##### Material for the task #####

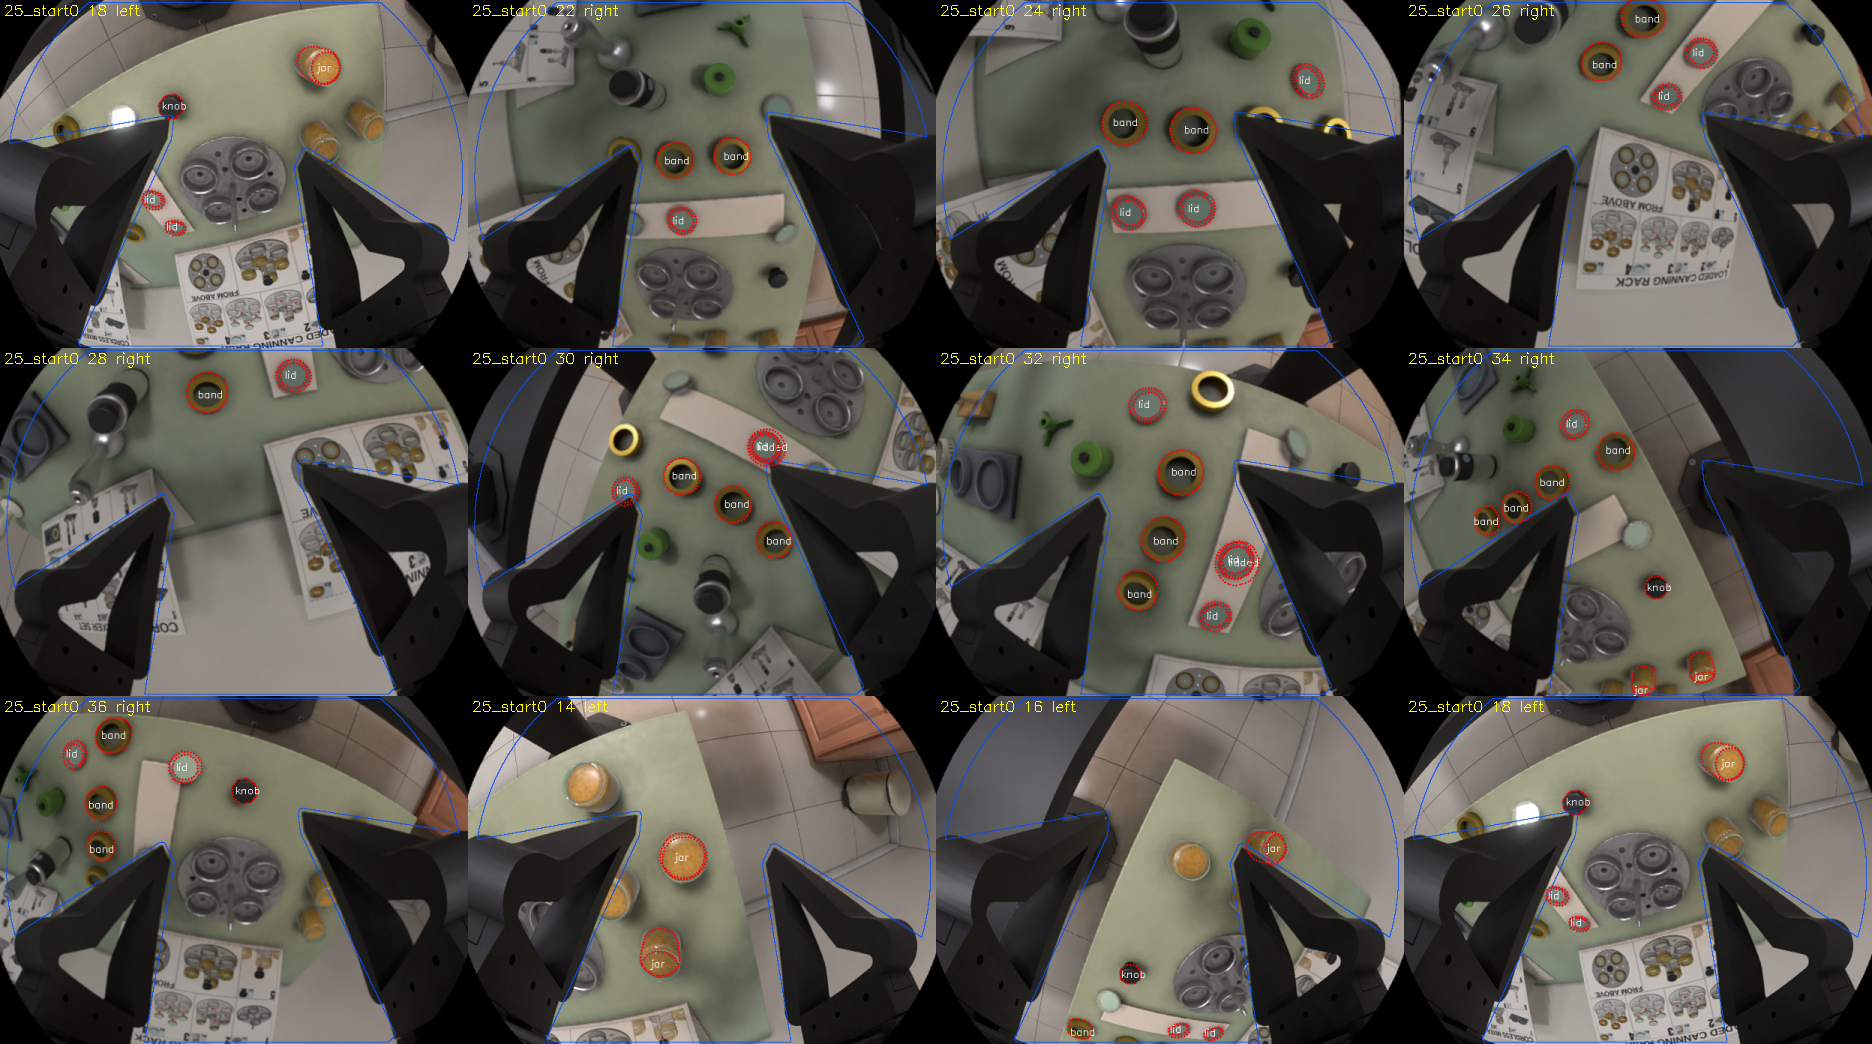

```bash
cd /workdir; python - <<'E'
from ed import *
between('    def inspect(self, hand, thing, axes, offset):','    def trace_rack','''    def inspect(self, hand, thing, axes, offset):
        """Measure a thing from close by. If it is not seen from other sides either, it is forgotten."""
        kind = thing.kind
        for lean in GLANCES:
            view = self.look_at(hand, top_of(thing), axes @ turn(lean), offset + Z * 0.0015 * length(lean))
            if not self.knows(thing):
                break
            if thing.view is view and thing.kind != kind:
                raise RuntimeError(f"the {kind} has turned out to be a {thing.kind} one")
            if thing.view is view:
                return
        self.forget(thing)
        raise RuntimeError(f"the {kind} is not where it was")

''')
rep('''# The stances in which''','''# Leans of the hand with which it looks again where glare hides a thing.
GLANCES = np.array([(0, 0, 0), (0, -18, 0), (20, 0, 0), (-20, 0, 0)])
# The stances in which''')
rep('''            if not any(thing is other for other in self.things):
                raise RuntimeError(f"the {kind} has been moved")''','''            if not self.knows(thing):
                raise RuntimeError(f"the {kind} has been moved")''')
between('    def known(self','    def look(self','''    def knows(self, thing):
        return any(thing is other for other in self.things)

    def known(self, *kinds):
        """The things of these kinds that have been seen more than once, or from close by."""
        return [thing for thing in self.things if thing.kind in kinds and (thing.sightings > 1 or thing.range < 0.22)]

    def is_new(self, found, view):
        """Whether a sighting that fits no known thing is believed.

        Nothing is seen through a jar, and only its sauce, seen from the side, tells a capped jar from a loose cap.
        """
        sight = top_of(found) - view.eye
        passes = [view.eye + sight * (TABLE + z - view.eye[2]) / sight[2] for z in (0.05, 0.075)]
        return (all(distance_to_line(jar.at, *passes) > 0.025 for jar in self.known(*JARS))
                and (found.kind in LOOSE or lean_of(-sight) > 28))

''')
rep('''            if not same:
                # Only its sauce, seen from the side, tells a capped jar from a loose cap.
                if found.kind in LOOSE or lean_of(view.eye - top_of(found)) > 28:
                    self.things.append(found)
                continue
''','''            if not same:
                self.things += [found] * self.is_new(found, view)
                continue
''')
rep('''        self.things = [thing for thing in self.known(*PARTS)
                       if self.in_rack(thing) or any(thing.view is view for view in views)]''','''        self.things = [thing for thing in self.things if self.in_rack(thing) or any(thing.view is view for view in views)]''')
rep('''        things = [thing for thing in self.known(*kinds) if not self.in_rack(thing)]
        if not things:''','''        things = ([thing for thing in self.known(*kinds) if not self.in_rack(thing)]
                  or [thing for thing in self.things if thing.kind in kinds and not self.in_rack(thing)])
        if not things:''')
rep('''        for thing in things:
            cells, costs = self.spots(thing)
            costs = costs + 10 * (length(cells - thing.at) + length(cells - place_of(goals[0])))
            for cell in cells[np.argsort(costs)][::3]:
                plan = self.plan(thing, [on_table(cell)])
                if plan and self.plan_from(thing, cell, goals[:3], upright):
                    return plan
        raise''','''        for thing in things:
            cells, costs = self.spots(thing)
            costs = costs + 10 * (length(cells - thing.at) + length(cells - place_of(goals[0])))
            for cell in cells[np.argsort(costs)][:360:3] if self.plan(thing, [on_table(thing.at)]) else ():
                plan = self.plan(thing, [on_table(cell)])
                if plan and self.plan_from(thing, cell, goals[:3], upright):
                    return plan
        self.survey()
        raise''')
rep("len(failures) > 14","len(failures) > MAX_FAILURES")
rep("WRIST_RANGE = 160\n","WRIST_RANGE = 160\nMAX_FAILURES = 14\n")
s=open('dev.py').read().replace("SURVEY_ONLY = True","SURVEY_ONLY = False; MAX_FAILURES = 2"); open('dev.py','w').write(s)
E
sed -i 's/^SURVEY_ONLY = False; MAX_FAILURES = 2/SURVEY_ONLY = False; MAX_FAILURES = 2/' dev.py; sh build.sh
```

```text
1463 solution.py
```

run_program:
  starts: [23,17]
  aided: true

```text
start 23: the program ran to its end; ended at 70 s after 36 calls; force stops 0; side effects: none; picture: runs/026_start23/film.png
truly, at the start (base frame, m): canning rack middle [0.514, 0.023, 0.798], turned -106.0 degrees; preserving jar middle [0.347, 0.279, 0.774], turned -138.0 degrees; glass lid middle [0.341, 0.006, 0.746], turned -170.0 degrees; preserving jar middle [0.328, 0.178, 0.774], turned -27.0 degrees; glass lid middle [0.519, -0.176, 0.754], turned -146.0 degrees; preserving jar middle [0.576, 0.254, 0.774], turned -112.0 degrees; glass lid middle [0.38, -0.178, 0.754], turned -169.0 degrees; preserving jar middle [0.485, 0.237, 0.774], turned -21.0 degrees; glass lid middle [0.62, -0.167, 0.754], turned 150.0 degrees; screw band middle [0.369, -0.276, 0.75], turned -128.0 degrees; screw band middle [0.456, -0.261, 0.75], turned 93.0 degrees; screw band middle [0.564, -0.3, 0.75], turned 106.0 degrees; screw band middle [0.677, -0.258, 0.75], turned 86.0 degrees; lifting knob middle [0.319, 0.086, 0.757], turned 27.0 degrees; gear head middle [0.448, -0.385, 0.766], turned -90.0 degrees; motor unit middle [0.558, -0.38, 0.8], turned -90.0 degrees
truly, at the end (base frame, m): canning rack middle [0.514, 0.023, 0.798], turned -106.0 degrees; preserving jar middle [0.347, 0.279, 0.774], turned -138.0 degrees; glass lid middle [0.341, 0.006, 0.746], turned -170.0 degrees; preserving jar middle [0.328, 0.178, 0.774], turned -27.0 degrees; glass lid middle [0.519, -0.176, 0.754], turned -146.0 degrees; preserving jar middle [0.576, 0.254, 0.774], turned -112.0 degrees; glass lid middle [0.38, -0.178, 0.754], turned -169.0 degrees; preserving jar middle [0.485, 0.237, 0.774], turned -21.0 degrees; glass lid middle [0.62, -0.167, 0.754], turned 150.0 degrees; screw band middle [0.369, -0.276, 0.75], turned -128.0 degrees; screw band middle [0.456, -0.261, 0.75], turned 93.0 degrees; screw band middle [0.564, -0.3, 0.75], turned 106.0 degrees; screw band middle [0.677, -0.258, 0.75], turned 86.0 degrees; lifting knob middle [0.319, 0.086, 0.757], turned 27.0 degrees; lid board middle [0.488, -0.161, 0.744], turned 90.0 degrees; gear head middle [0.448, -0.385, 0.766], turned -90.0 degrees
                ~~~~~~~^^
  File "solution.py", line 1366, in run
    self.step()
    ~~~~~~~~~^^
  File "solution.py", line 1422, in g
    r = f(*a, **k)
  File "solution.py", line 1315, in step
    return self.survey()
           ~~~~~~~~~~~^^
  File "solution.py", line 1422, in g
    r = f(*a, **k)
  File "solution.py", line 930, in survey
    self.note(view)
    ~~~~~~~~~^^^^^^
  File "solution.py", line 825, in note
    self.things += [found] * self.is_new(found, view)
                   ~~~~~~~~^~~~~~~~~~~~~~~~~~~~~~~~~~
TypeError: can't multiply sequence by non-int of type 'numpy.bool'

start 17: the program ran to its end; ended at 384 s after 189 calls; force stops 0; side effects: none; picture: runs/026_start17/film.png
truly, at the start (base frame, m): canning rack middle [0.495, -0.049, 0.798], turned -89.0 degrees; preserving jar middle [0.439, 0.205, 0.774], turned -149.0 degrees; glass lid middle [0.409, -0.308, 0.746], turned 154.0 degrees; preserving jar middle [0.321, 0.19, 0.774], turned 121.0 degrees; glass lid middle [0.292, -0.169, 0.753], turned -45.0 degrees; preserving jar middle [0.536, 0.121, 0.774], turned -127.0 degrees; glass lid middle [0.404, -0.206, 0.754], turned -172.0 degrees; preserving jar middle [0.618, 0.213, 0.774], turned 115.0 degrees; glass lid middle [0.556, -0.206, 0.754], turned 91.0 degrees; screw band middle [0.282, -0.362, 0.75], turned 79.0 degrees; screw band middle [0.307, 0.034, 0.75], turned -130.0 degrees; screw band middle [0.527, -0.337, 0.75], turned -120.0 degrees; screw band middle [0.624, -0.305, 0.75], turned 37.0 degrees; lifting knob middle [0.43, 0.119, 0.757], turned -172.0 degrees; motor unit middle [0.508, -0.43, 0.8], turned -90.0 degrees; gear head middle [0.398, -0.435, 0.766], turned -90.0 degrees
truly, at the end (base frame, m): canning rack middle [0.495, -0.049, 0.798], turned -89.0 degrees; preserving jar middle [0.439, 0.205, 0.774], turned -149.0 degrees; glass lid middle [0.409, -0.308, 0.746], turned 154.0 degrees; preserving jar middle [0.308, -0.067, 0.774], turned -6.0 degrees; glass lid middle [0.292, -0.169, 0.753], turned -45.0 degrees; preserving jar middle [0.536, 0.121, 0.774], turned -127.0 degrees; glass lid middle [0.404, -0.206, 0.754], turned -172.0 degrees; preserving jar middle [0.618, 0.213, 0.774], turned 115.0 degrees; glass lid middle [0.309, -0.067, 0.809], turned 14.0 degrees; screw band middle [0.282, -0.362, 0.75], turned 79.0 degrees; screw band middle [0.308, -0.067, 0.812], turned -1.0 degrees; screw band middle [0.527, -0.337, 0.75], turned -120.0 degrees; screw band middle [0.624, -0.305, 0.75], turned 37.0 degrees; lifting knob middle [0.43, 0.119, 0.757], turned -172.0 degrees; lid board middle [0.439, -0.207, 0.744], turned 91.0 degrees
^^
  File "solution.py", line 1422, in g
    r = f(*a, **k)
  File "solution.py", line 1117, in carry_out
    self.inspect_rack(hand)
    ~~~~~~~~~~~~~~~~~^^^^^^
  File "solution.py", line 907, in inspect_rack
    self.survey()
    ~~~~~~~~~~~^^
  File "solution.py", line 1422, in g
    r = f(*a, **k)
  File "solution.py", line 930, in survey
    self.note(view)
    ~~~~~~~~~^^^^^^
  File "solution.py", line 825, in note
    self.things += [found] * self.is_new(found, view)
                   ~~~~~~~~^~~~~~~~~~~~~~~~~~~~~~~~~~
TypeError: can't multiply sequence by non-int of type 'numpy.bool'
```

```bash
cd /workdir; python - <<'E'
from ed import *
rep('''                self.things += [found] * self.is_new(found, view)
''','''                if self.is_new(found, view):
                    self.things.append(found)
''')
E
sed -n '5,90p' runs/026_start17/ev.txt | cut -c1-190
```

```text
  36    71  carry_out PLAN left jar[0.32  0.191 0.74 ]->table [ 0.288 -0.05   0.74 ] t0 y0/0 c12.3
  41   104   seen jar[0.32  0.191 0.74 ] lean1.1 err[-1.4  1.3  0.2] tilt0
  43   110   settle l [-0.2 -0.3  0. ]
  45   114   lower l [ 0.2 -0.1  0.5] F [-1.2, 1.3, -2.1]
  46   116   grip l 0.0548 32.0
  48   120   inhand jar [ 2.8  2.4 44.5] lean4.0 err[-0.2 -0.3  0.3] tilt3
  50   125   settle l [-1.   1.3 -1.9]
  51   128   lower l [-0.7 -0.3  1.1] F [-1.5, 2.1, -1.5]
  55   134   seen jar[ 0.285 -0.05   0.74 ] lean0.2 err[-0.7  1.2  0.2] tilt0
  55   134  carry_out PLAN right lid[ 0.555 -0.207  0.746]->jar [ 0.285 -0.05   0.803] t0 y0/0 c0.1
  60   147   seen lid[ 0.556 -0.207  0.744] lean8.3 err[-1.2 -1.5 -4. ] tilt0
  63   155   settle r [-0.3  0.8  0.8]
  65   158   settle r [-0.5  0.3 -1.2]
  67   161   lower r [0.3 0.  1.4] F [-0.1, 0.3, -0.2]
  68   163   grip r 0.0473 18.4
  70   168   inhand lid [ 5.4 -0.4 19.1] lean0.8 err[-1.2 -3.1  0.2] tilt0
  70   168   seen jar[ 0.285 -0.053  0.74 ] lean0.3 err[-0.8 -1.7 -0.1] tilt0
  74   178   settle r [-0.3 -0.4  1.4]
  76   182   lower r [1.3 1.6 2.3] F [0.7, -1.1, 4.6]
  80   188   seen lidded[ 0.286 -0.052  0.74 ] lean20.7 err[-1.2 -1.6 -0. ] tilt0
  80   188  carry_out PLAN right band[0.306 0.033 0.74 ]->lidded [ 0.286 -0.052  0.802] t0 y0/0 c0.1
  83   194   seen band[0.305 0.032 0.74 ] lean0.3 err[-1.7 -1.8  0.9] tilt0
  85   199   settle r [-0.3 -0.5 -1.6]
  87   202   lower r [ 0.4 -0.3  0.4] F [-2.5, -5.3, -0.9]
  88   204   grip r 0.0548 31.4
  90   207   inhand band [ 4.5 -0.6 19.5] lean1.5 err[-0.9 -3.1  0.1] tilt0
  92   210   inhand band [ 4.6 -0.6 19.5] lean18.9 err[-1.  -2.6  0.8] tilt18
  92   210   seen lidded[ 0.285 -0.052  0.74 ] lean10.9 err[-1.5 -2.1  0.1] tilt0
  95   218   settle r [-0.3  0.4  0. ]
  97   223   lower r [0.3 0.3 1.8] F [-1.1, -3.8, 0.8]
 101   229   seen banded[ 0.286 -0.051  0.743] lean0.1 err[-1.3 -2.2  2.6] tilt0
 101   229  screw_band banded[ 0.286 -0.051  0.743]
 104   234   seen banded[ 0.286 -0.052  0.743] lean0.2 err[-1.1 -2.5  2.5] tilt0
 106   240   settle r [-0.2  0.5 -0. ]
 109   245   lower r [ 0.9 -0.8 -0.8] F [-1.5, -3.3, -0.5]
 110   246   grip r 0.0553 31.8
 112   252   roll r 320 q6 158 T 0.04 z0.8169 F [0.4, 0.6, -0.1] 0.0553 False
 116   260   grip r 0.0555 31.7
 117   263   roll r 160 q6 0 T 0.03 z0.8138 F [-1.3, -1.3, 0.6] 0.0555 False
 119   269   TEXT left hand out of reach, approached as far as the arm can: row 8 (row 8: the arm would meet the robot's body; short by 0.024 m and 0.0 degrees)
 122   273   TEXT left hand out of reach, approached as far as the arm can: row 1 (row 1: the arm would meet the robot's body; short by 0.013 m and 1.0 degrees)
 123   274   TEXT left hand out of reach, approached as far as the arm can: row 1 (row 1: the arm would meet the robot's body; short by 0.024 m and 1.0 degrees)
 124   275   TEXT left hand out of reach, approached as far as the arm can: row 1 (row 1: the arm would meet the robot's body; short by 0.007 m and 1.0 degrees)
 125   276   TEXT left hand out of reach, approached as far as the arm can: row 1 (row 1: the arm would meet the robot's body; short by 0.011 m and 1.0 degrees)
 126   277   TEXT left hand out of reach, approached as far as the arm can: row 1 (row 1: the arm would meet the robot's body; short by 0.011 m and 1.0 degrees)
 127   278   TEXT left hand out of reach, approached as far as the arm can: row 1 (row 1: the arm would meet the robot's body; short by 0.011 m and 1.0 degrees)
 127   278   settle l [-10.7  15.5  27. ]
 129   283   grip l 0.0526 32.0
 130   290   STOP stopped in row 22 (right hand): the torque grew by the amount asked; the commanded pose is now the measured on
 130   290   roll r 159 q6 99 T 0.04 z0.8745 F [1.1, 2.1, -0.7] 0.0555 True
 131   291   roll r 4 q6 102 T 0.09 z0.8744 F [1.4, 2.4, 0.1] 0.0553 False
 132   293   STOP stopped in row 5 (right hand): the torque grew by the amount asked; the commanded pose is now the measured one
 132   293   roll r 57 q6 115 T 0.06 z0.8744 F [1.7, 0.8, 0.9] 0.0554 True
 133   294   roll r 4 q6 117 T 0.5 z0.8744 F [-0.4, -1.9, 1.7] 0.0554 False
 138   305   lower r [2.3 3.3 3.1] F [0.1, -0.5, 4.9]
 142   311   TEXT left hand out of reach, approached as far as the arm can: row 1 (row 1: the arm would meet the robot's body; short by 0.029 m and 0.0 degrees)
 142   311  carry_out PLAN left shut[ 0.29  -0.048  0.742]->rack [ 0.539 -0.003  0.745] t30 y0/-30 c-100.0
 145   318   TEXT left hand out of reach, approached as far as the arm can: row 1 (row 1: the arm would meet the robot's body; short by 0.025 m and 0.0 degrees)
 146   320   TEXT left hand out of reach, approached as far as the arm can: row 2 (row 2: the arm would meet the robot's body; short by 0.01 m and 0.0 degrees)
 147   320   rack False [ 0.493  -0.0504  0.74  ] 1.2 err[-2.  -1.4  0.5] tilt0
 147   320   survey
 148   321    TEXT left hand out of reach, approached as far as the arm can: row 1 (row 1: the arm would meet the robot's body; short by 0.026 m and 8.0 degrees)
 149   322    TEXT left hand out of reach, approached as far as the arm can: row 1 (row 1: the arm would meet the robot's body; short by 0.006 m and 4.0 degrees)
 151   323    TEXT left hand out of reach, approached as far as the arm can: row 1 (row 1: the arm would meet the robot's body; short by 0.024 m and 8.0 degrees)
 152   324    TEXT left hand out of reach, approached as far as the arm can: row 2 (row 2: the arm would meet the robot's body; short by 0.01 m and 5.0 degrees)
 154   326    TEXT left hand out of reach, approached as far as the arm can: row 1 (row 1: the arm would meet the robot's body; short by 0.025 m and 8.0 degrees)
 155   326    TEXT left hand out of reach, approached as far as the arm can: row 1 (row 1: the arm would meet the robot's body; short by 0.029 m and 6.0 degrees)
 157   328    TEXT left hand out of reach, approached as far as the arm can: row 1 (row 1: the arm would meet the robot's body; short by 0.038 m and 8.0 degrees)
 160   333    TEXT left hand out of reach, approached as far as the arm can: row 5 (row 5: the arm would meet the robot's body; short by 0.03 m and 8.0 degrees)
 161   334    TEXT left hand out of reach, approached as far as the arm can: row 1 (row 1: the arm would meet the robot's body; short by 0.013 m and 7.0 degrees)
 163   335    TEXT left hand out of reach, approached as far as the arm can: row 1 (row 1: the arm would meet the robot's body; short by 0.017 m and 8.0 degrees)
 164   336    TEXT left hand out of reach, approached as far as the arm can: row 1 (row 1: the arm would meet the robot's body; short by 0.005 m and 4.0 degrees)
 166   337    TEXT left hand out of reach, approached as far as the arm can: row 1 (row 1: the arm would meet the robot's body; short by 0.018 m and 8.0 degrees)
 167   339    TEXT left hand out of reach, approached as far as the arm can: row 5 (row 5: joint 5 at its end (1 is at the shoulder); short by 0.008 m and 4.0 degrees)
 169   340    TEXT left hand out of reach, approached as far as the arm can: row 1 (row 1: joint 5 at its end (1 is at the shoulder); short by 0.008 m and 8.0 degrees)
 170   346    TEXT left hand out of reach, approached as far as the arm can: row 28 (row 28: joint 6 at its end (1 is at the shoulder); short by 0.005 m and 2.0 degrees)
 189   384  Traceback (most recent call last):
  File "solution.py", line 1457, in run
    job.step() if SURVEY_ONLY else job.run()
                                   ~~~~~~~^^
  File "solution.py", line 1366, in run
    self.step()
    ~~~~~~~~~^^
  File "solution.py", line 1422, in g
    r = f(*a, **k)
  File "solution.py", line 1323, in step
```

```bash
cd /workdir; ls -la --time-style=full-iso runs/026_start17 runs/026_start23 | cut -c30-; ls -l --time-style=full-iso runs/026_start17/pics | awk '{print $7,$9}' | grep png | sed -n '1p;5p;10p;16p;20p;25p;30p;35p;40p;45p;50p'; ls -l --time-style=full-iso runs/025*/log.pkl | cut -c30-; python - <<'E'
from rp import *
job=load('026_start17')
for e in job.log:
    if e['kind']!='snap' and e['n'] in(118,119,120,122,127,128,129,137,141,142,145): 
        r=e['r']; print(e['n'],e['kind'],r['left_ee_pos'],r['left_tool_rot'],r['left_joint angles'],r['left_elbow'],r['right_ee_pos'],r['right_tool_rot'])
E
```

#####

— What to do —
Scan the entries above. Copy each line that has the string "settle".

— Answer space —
  43   110   settle l [-0.2 -0.3  0. ]
  50   125   settle l [-1.   1.3 -1.9]
  63   155   settle r [-0.3  0.8  0.8]
  65   158   settle r [-0.5  0.3 -1.2]
  74   178   settle r [-0.3 -0.4  1.4]
  85   199   settle r [-0.3 -0.5 -1.6]
  95   218   settle r [-0.3  0.4  0. ]
 106   240   settle r [-0.2  0.5 -0. ]
 127   278   settle l [-10.7  15.5  27. ]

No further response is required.